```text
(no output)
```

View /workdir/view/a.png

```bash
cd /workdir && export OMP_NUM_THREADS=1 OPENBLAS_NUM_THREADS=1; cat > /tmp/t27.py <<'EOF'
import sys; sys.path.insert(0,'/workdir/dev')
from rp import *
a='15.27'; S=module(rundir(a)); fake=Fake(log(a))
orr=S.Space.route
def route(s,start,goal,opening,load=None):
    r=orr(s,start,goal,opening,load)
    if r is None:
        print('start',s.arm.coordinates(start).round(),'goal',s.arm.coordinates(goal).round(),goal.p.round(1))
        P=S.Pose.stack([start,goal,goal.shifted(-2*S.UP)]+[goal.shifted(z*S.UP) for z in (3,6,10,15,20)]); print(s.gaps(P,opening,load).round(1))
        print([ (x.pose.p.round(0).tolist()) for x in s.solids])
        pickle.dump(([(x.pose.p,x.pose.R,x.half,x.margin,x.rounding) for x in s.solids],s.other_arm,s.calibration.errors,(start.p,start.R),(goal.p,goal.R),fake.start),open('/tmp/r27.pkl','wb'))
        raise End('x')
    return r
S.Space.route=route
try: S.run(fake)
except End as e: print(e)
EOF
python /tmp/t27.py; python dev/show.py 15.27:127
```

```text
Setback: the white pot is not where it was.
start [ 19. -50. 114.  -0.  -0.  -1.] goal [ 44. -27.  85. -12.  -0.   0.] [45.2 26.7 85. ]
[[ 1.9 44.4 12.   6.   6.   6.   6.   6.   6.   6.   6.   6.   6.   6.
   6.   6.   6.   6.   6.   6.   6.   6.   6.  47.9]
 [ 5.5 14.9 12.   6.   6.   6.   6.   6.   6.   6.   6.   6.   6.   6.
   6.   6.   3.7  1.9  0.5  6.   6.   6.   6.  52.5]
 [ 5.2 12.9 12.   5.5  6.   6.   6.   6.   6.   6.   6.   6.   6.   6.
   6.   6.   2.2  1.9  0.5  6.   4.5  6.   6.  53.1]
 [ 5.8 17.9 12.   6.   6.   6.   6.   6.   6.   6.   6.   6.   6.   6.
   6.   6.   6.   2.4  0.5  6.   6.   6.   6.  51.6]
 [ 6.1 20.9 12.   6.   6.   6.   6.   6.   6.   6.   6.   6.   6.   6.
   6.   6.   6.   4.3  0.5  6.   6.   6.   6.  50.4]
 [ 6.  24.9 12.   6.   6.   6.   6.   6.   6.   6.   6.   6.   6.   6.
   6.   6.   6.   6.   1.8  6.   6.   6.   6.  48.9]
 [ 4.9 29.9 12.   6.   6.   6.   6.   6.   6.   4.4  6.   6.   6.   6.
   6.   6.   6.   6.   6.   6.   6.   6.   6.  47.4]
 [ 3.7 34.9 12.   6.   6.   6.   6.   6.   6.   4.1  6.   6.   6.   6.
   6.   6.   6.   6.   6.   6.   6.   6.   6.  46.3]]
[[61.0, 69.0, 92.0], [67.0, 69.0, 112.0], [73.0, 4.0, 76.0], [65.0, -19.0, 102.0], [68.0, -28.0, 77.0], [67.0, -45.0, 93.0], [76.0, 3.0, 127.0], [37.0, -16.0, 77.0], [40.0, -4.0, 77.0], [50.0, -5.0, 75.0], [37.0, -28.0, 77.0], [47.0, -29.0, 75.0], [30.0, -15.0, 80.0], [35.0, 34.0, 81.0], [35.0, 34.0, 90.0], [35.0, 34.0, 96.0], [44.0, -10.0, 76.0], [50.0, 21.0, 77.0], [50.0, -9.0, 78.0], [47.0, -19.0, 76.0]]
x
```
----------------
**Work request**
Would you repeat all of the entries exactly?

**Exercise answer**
```text
(no output)
```

View /workdir/view/a.png

```bash
cd /workdir && export OMP_NUM_THREADS=1 OPENBLAS_NUM_THREADS=1; cat > /tmp/t27.py <<'EOF'
import sys; sys.path.insert(0,'/workdir/dev')
from rp import *
a='15.27'; S=module(rundir(a)); fake=Fake(log(a))
orr=S.Space.route
def route(s,start,goal,opening,load=None):
    r=orr(s,start,goal,opening,load)
    if r is None:
        print('start',s.arm.coordinates(start).round(),'goal',s.arm.coordinates(goal).round(),goal.p.round(1))
        P=S.Pose.stack([start,goal,goal.shifted(-2*S.UP)]+[goal.shifted(z*S.UP) for z in (3,6,10,15,20)]); print(s.gaps(P,opening,load).round(1))
        print([ (x.pose.p.round(0).tolist()) for x in s.solids])
        pickle.dump(([(x.pose.p,x.pose.R,x.half,x.margin,x.rounding) for x in s.solids],s.other_arm,s.calibration.errors,(start.p,start.R),(goal.p,goal.R),fake.start),open('/tmp/r27.pkl','wb'))
        raise End('x')
    return r
S.Space.route=route
try: S.run(fake)
except End as e: print(e)
EOF
python /tmp/t27.py; python dev/show.py 15.27:127
```

```text
Setback: the white pot is not where it was.
start [ 19. -50. 114.  -0.  -0.  -1.] goal [ 44. -27.  85. -12.  -0.   0.] [45.2 26.7 85. ]
[[ 1.9 44.4 12.   6.   6.   6.   6.   6.   6.   6.   6.   6.   6.   6.
   6.   6.   6.   6.   6.   6.   6.   6.   6.  47.9]
 [ 5.5 14.9 12.   6.   6.   6.   6.   6.   6.   6.   6.   6.   6.   6.
   6.   6.   3.7  1.9  0.5  6.   6.   6.   6.  52.5]
 [ 5.2 12.9 12.   5.5  6.   6.   6.   6.   6.   6.   6.   6.   6.   6.
   6.   6.   2.2  1.9  0.5  6.   4.5  6.   6.  53.1]
 [ 5.8 17.9 12.   6.   6.   6.   6.   6.   6.   6.   6.   6.   6.   6.
   6.   6.   6.   2.4  0.5  6.   6.   6.   6.  51.6]
 [ 6.1 20.9 12.   6.   6.   6.   6.   6.   6.   6.   6.   6.   6.   6.
   6.   6.   6.   4.3  0.5  6.   6.   6.   6.  50.4]
 [ 6.  24.9 12.   6.   6.   6.   6.   6.   6.   6.   6.   6.   6.   6.
   6.   6.   6.   6.   1.8  6.   6.   6.   6.  48.9]
 [ 4.9 29.9 12.   6.   6.   6.   6.   6.   6.   4.4  6.   6.   6.   6.
   6.   6.   6.   6.   6.   6.   6.   6.   6.  47.4]
 [ 3.7 34.9 12.   6.   6.   6.   6.   6.   6.   4.1  6.   6.   6.   6.
   6.   6.   6.   6.   6.   6.   6.   6.   6.  46.3]]
[[61.0, 69.0, 92.0], [67.0, 69.0, 112.0], [73.0, 4.0, 76.0], [65.0, -19.0, 102.0], [68.0, -28.0, 77.0], [67.0, -45.0, 93.0], [76.0, 3.0, 127.0], [37.0, -16.0, 77.0], [40.0, -4.0, 77.0], [50.0, -5.0, 75.0], [37.0, -28.0, 77.0], [47.0, -29.0, 75.0], [30.0, -15.0, 80.0], [35.0, 34.0, 81.0], [35.0, 34.0, 90.0], [35.0, 34.0, 96.0], [44.0, -10.0, 76.0], [50.0, 21.0, 77.0], [50.0, -9.0, 78.0], [47.0, -19.0, 76.0]]
x
```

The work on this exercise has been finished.